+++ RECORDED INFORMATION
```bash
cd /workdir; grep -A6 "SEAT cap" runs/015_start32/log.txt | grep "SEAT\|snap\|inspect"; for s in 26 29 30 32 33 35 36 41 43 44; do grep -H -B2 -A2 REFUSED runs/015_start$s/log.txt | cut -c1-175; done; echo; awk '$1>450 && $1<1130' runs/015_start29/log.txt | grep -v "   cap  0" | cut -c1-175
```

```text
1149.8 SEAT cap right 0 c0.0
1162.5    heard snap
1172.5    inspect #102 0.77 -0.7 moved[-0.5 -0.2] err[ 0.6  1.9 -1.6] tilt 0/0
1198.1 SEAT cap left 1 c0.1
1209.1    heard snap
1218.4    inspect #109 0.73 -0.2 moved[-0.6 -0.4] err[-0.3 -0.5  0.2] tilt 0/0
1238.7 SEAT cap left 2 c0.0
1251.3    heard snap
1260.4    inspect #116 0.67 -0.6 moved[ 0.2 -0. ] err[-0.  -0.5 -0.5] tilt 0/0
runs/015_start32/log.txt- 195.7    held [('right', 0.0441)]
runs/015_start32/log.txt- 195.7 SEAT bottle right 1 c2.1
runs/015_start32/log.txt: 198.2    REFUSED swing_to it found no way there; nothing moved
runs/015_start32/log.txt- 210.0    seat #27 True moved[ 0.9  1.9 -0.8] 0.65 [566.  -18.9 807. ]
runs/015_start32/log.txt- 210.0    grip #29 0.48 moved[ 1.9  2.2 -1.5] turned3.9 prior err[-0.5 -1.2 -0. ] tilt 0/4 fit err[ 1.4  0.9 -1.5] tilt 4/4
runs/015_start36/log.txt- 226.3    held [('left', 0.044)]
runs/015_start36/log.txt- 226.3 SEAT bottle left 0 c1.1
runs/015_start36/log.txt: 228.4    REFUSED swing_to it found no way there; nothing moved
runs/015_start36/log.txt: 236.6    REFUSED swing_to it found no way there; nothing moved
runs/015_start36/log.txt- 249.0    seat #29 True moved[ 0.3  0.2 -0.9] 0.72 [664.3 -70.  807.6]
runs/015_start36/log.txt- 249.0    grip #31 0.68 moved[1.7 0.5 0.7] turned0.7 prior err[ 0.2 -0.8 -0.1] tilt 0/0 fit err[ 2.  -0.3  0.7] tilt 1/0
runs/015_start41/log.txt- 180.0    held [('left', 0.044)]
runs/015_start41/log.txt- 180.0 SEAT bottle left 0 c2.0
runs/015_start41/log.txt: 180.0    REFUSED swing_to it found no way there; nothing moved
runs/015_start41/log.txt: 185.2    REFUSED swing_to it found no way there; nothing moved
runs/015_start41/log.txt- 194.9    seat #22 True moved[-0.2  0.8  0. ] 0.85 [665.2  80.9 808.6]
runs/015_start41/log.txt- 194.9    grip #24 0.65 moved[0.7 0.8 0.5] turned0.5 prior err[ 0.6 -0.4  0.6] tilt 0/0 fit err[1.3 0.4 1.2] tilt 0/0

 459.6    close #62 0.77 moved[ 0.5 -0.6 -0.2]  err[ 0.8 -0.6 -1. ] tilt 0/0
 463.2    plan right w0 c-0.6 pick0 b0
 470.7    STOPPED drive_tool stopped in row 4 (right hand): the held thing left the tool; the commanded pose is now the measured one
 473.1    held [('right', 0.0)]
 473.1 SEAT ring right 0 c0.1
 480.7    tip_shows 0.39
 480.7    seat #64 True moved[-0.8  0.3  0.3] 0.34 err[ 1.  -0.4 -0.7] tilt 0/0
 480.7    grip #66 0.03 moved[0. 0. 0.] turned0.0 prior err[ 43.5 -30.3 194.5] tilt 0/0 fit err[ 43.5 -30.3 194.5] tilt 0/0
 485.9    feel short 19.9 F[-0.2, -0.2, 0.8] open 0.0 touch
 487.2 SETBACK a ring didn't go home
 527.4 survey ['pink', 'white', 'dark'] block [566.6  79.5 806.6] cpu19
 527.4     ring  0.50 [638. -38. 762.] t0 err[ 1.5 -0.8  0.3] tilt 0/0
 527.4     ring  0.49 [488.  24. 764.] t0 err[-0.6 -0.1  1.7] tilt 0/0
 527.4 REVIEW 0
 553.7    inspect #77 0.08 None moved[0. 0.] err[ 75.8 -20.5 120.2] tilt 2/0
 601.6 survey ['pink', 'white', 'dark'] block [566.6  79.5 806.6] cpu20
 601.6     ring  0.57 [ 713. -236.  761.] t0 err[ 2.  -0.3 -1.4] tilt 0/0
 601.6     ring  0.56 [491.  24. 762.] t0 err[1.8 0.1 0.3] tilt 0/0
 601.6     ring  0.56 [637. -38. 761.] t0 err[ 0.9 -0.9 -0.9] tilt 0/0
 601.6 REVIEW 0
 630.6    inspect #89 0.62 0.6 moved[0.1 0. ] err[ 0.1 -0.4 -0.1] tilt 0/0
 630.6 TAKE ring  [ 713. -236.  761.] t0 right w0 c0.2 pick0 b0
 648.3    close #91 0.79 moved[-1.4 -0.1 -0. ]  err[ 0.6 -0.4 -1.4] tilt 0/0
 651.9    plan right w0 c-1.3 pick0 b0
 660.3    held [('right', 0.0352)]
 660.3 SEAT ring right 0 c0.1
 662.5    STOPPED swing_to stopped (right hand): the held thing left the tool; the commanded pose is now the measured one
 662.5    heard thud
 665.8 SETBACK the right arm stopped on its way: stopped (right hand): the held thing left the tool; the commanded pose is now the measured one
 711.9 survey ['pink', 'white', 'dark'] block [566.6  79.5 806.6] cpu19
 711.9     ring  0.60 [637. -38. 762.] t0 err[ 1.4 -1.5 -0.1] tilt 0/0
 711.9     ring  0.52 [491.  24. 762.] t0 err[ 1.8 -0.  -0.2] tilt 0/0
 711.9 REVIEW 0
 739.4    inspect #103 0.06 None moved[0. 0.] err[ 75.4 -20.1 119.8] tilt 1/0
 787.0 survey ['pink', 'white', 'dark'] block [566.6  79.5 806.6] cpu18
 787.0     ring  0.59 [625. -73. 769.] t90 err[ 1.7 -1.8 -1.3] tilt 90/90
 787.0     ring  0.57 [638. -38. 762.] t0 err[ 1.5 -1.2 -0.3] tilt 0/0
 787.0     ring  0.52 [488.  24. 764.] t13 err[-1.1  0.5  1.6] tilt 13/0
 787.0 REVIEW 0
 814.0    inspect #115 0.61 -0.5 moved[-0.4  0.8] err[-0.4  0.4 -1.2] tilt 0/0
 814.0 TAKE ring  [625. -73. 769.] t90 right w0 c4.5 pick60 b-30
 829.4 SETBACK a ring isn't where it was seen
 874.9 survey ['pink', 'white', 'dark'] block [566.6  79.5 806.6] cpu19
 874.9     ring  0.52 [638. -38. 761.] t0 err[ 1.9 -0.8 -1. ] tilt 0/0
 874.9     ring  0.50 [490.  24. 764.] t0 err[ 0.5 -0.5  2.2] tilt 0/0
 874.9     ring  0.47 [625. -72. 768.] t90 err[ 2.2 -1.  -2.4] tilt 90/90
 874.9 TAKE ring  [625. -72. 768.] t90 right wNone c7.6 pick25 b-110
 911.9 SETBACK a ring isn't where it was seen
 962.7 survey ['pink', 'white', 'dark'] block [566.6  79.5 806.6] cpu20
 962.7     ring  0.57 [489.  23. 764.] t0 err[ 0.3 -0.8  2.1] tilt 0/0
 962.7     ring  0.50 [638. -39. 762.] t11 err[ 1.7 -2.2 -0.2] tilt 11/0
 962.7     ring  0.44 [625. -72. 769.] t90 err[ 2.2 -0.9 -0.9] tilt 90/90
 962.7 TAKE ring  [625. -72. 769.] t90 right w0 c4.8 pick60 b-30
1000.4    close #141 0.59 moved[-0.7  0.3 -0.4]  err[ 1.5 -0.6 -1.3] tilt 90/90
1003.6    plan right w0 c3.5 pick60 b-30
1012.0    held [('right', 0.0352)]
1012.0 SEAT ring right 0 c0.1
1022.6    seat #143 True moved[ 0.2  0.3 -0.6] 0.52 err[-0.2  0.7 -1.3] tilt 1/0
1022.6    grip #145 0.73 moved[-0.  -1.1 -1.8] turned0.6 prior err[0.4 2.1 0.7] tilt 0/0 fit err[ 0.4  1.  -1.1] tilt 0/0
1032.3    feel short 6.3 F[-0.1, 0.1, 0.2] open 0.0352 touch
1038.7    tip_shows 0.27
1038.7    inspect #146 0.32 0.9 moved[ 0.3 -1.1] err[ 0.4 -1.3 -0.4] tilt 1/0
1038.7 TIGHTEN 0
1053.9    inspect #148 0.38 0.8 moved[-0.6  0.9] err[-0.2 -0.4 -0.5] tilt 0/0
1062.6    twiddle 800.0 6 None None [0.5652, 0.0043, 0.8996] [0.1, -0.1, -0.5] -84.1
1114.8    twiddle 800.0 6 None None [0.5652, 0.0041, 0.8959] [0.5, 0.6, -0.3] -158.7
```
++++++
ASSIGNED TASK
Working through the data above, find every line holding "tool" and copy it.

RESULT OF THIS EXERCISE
 470.7    STOPPED drive_tool stopped in row 4 (right hand): the held thing left the tool; the commanded pose is now the measured one
 662.5    STOPPED swing_to stopped (right hand): the held thing left the tool; the commanded pose is now the measured one
 665.8 SETBACK the right arm stopped on its way: stopped (right hand): the held thing left the tool; the commanded pose is now the measured one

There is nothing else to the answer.